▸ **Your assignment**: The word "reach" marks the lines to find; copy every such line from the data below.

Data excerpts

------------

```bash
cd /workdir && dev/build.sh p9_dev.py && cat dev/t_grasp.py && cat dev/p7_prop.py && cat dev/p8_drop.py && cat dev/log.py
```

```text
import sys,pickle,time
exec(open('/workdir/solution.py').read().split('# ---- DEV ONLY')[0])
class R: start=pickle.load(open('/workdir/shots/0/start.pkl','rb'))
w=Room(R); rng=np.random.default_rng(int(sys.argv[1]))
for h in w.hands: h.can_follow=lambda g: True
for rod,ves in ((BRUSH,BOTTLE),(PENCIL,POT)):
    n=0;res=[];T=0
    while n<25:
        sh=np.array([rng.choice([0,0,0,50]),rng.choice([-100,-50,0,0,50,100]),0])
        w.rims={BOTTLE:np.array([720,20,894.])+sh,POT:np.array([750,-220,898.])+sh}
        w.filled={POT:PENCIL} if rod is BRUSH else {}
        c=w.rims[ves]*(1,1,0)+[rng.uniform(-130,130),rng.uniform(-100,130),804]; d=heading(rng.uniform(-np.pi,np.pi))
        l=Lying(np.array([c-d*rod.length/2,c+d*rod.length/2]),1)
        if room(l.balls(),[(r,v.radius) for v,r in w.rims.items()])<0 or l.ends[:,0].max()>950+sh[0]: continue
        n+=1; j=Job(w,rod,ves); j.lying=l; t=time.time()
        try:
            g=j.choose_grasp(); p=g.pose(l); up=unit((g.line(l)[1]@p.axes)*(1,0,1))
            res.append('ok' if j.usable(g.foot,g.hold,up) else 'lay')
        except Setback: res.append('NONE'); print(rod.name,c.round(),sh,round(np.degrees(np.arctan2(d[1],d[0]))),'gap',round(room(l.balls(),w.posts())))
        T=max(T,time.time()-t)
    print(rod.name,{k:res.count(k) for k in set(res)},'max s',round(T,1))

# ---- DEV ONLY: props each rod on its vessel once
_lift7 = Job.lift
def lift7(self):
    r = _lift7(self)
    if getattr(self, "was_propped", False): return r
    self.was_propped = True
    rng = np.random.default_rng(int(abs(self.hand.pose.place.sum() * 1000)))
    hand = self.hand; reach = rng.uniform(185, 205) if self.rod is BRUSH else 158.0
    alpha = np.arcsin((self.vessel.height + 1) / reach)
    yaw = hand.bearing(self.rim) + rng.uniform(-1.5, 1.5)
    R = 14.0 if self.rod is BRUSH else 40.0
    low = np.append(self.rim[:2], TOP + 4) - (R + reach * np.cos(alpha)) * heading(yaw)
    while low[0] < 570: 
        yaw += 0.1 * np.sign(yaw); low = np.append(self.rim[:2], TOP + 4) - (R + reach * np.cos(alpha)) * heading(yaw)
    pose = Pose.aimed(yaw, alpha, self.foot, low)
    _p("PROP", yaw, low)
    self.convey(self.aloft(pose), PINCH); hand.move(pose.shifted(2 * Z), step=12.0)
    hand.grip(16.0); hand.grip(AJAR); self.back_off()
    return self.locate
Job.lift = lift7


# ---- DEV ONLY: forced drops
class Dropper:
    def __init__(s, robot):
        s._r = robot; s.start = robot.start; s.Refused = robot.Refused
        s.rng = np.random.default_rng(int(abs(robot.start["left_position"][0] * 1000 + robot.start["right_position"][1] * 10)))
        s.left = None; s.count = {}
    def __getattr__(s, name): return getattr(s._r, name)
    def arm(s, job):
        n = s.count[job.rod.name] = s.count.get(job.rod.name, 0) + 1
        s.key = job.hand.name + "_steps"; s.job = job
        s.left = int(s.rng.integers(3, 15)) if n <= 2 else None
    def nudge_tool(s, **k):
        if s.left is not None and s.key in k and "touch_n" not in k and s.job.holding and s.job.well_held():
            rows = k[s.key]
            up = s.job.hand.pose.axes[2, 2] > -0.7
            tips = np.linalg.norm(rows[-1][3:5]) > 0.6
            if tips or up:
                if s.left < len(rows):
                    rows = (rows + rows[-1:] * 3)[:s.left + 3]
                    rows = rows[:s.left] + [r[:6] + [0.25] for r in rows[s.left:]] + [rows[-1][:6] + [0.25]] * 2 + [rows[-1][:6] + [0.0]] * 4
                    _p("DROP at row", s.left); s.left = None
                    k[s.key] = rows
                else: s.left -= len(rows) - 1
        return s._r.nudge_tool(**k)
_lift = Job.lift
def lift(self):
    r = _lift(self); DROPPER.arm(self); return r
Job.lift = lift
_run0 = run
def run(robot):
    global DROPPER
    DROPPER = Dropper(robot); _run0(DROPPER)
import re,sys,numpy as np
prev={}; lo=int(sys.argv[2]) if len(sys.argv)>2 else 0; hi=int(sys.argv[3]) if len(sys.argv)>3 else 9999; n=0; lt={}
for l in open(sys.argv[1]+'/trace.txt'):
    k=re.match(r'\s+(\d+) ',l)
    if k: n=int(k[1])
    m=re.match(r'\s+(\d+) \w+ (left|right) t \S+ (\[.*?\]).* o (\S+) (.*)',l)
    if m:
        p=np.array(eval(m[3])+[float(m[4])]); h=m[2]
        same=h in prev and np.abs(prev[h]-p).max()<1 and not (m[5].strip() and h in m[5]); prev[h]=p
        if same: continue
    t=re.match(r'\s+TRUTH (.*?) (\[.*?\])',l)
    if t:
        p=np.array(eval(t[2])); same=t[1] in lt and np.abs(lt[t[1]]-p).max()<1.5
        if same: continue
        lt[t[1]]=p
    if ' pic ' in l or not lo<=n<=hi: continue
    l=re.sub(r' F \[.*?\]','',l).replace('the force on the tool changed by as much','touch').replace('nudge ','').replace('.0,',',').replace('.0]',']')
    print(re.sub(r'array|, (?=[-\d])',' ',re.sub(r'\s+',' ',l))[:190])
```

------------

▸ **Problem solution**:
    hand = self.hand; reach = rng.uniform(185, 205) if self.rod is BRUSH else 158.0
    alpha = np.arcsin((self.vessel.height + 1) / reach)
    low = np.append(self.rim[:2], TOP + 4) - (R + reach * np.cos(alpha)) * heading(yaw)
        yaw += 0.1 * np.sign(yaw); low = np.append(self.rim[:2], TOP + 4) - (R + reach * np.cos(alpha)) * heading(yaw)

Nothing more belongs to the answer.